The Transition Movement: Moving Cities Forward

There are countless initiatives out there striving to make our cities, towns, communities and regions more livable. The blogosphere is bubbling with what must be hundreds of individuals sharing their own thoughts on the status quo and future potential. Well, a new (to us) initiative has caught our eye and we’ve sat down to examine how this one stands out from the rest. 

The Transition Movement is a growing international network of “transition" towns, cities, islands, and hamlets working to wean themselves from a dependence on oil, foreign or otherwise, as well as other finite resources. It’s rhetoric we’ve grown accustomed to hearing—but this effort stands out. In the process of successfully addressing the oil question, this grassroots model for change begins with its core constituents: the residents of a community. A set of  7 guiding principles (Inclusion and Openness among them) and 12 “ingredients” are designed to inform each community’s unique steps toward a lower carbon footprint and help to ensure that what begins as a citizen-led effort gains strength by ensuring multi-stakeholder planning and utilizing “local assets, innovating, networking, collaborating, replicating proven strategies and respecting the deep patterns of nature and diverse cultures in their place.” The “ingredients” are meant to inform a sort of energy addiction intervention complete with addressing the issues at hand, being open to a variety of solutions, and devising a 12-step process to tackle energy conservation and permaculture goals. One of the unique steps is called “Honor the Elders” and discusses the value, not of returning to a Depression-era lifestyle, but of learning from the past and re-skilling ourselves in the activities that reject a throw-away culture. Whether or not all residents want to grow their own food or learn how to harvest rainwater, there is no denying that such activities facilitate both independence and community. The no excuses approach is an exceptionally refreshing aspect of the Transition philosophy , which amusingly outlines seven solutions to address common hurdles including a lack of funding, red tape, and political differences.
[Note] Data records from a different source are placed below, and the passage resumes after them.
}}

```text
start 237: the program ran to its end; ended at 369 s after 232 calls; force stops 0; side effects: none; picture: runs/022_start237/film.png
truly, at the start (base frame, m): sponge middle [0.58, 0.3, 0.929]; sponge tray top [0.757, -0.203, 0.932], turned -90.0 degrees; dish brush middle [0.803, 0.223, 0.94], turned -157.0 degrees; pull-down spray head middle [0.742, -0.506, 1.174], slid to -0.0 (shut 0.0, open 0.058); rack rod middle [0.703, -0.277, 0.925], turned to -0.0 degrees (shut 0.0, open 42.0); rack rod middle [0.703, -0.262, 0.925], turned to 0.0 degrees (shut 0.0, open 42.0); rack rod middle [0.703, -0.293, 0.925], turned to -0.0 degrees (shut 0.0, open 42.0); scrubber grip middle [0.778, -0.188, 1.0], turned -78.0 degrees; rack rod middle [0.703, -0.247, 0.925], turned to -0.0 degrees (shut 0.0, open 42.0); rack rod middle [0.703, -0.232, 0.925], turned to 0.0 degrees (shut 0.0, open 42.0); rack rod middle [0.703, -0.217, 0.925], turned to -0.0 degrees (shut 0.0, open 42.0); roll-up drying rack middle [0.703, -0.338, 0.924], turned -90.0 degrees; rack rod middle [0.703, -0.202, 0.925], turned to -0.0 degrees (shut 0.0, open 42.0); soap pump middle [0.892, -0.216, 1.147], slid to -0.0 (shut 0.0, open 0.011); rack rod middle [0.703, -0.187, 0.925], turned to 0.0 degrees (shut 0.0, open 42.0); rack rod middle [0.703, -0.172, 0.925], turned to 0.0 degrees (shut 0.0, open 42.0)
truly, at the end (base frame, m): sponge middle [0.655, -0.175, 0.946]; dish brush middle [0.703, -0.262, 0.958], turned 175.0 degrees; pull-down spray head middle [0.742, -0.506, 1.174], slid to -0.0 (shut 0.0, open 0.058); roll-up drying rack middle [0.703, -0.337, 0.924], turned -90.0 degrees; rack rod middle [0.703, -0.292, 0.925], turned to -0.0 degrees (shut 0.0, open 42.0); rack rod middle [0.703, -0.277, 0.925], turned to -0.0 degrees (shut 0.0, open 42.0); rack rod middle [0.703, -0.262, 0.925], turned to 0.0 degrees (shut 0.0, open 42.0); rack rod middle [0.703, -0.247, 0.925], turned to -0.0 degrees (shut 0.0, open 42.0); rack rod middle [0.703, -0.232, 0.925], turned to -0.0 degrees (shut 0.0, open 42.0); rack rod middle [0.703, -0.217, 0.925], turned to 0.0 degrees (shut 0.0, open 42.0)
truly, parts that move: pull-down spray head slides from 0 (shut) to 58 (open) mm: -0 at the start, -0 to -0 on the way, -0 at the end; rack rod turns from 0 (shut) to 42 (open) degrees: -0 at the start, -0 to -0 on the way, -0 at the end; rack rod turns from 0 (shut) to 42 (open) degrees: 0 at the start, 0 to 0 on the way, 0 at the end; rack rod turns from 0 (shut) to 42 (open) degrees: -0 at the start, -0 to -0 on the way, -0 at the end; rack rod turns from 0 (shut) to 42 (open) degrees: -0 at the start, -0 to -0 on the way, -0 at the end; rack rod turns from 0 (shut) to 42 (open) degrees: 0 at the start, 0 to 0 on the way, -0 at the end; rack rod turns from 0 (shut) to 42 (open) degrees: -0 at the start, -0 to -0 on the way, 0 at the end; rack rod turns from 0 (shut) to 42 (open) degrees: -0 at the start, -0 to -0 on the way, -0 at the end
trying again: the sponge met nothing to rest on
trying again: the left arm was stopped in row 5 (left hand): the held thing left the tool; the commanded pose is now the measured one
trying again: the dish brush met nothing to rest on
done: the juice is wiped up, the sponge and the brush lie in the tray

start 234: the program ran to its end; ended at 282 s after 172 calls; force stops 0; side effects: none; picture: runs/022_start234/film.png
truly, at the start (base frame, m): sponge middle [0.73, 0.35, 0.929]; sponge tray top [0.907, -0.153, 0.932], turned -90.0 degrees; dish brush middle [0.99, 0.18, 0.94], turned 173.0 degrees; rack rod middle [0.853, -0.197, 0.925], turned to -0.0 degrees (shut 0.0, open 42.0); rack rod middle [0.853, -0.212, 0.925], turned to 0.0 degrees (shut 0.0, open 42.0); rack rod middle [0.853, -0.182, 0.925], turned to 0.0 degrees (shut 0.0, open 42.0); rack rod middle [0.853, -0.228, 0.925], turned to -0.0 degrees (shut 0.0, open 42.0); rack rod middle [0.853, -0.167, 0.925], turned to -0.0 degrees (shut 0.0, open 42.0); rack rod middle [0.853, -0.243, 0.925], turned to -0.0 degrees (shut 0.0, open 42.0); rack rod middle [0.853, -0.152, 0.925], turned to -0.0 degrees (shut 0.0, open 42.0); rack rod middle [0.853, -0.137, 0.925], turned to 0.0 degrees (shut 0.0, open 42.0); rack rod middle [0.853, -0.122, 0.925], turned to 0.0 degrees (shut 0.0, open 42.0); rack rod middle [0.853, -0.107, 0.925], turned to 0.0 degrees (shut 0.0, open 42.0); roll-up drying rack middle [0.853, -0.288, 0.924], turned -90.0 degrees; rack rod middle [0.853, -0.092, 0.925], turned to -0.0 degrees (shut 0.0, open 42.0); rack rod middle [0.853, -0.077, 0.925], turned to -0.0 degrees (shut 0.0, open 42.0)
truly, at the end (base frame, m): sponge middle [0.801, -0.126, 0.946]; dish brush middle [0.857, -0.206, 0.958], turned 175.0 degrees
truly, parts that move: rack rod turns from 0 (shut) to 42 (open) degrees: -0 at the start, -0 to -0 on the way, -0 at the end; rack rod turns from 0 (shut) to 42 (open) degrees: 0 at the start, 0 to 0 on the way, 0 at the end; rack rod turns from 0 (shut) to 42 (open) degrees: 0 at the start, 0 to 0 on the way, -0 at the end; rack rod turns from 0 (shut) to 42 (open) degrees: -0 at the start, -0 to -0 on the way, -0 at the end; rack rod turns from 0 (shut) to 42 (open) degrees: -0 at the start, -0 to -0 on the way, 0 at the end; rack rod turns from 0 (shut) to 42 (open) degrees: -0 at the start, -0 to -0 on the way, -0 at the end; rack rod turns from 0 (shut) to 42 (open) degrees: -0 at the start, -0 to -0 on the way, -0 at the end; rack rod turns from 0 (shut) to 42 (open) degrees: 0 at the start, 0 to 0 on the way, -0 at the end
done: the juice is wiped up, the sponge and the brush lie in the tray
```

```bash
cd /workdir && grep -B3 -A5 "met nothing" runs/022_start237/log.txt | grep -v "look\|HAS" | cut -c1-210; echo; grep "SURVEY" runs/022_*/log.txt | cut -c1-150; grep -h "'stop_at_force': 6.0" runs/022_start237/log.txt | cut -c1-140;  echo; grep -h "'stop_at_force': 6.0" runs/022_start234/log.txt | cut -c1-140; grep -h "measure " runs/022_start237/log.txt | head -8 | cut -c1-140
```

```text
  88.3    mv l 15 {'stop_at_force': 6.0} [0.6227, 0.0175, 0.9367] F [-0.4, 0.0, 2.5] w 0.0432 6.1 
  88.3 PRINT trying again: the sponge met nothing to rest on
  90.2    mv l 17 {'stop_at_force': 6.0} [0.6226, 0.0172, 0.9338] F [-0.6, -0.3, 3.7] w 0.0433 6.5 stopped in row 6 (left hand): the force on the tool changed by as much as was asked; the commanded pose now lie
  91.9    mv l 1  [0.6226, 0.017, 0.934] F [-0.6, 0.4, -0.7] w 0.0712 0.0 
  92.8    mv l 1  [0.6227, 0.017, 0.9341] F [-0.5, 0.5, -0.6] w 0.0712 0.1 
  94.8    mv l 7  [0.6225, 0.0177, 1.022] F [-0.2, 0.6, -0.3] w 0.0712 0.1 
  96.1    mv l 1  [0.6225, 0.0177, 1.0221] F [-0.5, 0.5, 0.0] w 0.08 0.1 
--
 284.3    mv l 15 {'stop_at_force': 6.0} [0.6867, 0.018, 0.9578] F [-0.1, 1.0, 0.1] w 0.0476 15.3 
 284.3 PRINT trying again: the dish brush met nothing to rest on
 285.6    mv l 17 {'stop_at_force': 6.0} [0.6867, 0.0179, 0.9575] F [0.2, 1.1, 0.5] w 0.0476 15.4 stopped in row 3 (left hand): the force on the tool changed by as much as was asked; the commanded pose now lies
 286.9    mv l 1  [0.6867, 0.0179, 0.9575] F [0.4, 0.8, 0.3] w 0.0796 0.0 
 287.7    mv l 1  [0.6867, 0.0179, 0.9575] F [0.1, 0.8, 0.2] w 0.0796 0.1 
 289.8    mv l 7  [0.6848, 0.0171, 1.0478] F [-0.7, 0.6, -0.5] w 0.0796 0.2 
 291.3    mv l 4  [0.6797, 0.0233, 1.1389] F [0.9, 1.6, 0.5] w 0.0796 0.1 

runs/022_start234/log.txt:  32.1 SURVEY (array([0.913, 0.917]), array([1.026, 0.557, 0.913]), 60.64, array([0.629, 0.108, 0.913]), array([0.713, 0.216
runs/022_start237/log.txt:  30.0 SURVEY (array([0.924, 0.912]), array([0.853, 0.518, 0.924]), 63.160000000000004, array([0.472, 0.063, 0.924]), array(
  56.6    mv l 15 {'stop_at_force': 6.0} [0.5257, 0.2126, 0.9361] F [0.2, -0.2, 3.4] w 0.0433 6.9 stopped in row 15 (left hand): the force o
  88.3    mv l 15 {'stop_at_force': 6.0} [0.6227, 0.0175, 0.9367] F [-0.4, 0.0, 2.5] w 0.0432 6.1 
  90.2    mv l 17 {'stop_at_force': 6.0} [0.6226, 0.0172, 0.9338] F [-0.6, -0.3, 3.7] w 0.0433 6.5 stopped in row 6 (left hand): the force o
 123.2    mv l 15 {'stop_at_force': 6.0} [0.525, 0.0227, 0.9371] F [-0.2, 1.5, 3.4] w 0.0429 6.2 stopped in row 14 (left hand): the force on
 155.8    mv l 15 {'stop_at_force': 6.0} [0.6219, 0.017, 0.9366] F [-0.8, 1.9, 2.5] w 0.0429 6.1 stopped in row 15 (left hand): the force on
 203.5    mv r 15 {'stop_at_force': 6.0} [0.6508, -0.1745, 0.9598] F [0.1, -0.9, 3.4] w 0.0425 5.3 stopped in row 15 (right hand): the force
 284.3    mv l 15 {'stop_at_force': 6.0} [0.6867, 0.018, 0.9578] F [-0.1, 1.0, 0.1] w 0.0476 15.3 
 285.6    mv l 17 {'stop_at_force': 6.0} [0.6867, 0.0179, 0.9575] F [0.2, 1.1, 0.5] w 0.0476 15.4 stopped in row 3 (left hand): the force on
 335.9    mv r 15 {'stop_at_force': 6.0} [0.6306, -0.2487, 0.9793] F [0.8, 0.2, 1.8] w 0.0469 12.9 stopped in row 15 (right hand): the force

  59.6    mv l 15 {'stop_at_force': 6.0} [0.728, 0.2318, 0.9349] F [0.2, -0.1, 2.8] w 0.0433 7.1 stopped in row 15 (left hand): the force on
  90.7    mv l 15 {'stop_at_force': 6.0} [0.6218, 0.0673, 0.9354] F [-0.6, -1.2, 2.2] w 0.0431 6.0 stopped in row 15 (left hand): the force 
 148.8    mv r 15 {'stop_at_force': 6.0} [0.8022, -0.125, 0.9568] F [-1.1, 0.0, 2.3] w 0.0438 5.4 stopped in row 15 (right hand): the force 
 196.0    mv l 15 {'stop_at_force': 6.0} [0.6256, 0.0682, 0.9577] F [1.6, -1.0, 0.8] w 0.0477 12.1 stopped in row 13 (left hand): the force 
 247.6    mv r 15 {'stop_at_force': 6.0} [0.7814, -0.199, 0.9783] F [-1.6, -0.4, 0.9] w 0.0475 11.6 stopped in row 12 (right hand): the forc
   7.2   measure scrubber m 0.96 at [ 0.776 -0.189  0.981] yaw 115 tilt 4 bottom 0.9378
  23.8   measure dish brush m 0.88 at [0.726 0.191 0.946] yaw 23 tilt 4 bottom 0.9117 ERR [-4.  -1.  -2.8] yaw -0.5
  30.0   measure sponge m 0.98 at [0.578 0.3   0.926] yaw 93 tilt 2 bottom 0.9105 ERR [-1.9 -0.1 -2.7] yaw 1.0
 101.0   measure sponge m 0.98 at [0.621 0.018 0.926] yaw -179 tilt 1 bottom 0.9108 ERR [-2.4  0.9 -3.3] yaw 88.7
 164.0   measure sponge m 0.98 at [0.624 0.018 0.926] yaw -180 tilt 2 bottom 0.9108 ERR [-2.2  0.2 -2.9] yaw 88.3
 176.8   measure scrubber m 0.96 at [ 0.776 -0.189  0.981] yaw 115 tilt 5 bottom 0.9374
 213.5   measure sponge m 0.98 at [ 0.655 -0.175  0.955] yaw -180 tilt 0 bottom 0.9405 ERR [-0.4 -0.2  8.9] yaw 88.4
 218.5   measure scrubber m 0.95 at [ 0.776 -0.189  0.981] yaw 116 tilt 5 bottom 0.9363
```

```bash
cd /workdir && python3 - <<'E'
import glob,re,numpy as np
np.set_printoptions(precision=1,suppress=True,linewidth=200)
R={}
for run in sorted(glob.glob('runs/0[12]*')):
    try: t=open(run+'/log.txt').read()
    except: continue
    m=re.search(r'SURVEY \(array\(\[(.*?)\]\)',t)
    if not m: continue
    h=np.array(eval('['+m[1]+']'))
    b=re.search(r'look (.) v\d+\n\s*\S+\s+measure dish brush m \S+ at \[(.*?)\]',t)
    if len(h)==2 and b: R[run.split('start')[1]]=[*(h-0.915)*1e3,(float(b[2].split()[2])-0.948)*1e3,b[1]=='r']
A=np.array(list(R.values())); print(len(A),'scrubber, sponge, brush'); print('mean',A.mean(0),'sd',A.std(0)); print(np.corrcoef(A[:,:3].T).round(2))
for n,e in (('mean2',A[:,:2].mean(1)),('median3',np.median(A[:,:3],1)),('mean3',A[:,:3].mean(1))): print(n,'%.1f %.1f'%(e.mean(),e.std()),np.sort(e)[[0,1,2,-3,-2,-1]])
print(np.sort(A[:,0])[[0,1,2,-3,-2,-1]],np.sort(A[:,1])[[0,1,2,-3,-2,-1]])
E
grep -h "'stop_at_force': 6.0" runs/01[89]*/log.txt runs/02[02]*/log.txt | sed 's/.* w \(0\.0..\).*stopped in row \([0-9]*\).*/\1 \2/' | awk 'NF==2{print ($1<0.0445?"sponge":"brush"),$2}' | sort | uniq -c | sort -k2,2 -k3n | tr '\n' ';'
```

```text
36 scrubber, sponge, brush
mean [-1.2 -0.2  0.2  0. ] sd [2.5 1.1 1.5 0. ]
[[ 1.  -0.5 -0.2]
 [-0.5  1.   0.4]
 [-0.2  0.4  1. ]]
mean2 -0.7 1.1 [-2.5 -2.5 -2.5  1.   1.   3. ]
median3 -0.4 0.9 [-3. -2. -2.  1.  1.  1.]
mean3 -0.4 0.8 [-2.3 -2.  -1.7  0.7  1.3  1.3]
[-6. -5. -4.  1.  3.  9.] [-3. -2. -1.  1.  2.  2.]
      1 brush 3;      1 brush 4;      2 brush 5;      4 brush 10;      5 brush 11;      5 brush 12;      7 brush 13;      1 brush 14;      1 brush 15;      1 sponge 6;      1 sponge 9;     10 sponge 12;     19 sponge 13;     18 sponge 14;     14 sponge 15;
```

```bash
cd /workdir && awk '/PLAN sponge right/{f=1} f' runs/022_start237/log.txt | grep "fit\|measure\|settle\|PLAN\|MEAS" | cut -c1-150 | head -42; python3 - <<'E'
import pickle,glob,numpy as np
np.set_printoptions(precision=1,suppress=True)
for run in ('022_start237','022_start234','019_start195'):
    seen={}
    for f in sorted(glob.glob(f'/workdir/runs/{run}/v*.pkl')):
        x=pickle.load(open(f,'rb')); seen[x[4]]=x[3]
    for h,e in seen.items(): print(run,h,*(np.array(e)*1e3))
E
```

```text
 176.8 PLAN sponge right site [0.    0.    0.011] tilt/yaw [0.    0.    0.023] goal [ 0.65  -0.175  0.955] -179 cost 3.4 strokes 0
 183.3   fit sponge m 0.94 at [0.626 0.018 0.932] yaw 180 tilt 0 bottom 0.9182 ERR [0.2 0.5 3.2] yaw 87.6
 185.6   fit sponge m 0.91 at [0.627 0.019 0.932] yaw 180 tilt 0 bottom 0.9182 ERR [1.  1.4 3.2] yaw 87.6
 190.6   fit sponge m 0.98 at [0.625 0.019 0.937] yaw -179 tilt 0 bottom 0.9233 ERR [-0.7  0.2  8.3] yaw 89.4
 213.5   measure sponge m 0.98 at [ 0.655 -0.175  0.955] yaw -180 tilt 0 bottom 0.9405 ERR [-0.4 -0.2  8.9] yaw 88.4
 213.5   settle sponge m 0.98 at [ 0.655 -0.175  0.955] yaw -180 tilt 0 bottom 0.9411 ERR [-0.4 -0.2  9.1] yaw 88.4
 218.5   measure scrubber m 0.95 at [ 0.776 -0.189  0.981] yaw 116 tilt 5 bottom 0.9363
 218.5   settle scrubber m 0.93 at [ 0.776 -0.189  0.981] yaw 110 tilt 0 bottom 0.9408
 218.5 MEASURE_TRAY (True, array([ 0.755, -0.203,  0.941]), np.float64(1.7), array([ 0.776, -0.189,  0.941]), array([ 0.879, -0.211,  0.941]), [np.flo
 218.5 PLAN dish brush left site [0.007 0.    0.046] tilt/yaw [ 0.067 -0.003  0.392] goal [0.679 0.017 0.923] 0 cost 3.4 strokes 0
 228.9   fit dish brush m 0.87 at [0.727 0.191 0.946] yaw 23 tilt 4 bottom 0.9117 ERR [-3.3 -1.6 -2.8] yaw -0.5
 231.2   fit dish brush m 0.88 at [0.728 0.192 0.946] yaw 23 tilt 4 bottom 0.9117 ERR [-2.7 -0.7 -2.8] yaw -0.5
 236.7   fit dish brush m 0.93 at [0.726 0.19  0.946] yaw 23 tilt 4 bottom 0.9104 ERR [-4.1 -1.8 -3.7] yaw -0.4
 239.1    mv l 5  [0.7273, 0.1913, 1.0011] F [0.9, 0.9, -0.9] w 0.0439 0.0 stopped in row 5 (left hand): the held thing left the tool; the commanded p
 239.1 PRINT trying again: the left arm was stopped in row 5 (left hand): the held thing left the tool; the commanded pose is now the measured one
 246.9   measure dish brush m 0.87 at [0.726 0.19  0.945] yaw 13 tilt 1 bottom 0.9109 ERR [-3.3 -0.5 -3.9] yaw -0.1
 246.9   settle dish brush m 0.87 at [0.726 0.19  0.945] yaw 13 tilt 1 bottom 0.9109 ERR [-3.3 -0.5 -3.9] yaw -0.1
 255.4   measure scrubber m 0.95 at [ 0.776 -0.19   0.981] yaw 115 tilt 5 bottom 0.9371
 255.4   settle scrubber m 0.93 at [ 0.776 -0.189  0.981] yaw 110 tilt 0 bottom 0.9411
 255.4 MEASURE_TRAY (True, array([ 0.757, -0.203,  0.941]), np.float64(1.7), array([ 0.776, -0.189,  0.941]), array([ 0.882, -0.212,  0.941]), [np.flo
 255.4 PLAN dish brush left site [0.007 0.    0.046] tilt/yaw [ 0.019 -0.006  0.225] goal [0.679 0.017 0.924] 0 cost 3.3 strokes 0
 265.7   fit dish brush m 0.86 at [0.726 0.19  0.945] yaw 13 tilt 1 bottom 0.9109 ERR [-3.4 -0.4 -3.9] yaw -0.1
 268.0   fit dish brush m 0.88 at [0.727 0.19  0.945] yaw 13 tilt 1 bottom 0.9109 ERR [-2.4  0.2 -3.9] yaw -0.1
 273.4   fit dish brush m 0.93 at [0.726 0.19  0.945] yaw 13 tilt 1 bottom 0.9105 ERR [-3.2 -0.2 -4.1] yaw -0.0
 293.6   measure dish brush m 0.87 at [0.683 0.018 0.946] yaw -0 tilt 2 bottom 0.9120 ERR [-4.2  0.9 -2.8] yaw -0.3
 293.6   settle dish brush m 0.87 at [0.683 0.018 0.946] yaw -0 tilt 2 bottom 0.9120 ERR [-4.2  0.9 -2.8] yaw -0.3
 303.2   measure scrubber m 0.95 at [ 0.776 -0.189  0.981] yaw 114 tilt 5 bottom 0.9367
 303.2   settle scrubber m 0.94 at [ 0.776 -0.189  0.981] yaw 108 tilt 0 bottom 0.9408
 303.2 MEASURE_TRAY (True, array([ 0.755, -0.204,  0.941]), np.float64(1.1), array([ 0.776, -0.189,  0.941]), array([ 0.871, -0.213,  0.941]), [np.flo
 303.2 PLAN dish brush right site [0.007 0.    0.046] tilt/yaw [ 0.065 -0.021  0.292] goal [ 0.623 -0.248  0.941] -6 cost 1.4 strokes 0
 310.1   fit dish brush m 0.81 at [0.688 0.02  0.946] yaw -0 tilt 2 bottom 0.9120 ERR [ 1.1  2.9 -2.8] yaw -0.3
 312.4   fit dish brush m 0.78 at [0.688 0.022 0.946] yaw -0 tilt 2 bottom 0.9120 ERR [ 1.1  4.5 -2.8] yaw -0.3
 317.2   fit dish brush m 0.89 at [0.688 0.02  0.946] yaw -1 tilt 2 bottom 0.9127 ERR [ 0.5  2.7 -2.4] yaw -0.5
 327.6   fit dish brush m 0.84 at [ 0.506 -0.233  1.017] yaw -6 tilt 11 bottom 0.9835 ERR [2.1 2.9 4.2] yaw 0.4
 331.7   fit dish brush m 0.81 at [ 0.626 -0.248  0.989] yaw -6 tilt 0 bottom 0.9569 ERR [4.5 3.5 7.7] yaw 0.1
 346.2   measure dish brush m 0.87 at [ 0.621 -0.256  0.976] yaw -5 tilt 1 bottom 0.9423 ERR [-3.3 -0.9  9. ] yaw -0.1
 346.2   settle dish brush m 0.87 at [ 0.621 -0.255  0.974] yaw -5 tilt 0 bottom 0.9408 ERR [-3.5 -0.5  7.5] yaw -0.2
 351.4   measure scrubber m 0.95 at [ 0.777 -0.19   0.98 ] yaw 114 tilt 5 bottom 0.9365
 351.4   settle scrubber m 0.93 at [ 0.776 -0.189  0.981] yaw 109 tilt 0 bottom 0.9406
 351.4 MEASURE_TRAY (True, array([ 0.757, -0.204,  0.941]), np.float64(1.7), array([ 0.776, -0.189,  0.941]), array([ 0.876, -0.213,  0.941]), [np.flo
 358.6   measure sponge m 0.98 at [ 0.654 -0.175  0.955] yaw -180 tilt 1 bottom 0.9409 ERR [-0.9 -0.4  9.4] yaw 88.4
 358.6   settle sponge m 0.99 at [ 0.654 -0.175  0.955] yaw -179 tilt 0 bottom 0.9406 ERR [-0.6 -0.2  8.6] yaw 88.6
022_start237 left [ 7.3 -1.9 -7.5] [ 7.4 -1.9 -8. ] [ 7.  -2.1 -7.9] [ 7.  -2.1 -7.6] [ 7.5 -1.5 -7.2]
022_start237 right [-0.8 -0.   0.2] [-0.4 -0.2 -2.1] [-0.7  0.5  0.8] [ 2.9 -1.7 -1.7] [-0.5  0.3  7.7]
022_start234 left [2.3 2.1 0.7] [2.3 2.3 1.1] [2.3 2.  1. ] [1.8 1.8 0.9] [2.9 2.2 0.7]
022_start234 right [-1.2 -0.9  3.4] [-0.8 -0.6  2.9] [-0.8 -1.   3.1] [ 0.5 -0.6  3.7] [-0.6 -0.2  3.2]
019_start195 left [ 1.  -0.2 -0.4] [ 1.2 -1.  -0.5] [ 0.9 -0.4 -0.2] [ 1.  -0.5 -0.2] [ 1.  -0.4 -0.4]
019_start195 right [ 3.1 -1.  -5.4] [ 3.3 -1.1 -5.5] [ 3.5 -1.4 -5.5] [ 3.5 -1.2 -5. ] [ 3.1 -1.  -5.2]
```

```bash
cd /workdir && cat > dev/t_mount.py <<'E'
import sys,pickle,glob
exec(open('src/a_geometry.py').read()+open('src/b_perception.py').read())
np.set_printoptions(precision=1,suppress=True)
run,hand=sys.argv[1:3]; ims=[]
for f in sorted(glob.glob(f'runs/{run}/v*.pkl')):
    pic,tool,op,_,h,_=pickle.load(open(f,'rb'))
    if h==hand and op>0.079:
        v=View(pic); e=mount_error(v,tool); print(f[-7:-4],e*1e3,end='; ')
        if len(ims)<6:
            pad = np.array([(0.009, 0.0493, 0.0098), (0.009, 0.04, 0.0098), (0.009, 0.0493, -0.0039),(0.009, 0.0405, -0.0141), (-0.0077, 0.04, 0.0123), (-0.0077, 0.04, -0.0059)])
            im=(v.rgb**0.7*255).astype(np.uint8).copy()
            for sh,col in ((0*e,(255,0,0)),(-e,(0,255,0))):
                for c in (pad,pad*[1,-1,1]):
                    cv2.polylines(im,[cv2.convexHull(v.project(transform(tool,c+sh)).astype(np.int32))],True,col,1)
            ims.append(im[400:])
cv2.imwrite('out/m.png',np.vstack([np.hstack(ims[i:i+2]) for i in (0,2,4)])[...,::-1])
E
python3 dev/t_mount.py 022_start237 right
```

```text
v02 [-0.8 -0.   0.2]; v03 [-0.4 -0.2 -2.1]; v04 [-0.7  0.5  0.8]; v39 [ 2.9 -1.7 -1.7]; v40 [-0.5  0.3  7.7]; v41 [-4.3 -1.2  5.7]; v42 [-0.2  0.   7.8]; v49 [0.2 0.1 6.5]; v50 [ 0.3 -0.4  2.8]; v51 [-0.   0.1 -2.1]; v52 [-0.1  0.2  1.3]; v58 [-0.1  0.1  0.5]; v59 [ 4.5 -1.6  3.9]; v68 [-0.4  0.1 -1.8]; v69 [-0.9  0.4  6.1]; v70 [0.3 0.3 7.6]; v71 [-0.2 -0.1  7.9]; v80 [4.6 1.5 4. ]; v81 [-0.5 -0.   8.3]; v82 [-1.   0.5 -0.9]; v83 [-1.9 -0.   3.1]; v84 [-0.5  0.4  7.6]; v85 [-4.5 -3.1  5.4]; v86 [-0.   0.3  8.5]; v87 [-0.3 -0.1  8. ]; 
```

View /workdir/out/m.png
The overriding goal is to reduce a given community’s dependence on oil, which in turn, is working to inform projects that address many important elements of a healthy and engaged community including food, transportation, energy, and economic systems. There is no set prescription for selecting projects, rather, community members and existing resources combine forces to address their unique goals. For example, Transition PDX in Portland, OR is focusing heavily on improving food systems with the local government and local food organizations—as well as energy and water systems. In turn, “Sustainable Tucson” has devised a series of sketch plans to address their very different needs in regard to food, water, energy, and the built environment.

The Transition Movement stands out from other community grassroots movements with an emphasis not on rehashing or duplicating the efforts of other initiatives but on connecting and pooling those existing resources. This network building is essential to successfully addressing issues of community health, longevity, equity, and social connectedness. What's more, the shared mission to to reduce energy consumption, combined with psychological and spiritual goals, is successfully reframing the approach to making our communities more livable.